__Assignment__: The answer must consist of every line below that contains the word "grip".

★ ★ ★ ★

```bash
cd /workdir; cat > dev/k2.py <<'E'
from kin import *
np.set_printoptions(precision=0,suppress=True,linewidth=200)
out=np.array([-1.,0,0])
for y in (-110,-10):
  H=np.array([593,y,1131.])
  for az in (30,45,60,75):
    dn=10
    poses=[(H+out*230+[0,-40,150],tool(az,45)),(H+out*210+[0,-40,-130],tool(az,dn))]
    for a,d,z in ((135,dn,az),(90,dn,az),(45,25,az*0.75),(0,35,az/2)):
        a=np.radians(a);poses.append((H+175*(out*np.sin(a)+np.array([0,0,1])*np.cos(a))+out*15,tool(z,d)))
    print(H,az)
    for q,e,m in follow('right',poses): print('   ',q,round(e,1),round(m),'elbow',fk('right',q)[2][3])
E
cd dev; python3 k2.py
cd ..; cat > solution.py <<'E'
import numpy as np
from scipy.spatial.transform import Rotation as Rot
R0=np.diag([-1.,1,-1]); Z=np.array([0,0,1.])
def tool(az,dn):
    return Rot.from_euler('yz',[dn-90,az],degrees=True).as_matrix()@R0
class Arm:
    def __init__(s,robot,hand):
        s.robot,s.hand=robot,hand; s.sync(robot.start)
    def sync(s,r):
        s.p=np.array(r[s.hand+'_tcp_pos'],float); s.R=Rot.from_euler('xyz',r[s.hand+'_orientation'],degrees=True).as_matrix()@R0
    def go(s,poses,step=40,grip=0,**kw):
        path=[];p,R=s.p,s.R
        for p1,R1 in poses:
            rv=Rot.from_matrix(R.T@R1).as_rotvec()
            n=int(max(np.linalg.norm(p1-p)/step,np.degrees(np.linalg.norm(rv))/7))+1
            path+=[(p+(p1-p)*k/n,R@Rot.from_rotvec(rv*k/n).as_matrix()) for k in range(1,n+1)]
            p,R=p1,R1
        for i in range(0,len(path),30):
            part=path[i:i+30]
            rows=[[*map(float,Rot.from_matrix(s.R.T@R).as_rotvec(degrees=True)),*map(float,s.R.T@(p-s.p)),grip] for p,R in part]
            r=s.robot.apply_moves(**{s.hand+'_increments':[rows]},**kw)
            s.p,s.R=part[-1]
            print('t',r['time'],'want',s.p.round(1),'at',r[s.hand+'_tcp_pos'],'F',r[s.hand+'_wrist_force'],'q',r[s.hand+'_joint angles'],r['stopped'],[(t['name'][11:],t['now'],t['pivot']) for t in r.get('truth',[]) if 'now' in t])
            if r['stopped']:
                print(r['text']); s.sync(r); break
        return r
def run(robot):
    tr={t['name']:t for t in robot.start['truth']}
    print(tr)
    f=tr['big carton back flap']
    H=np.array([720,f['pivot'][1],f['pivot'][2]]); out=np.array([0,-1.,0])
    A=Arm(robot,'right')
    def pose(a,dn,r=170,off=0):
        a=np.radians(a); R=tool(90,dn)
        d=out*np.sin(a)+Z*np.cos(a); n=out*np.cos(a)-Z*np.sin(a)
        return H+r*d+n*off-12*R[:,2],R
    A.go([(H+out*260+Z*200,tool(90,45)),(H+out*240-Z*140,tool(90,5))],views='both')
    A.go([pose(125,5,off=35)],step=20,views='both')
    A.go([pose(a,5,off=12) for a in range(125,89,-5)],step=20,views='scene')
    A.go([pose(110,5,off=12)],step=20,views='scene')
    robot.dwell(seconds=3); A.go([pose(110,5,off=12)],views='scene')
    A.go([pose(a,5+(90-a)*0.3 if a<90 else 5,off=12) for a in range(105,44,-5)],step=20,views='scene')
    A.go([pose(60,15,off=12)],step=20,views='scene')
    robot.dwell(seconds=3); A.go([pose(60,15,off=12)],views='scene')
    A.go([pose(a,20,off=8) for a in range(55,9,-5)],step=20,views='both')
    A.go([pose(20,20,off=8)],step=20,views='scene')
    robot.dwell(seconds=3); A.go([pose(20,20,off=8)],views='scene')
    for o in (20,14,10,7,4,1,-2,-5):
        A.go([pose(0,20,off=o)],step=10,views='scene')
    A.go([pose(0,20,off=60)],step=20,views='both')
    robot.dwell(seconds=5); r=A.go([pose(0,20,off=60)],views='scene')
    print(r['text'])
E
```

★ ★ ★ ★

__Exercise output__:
    def go(s,poses,step=40,grip=0,**kw):
            rows=[[*map(float,Rot.from_matrix(s.R.T@R).as_rotvec(degrees=True)),*map(float,s.R.T@(p-s.p)),grip] for p,R in part]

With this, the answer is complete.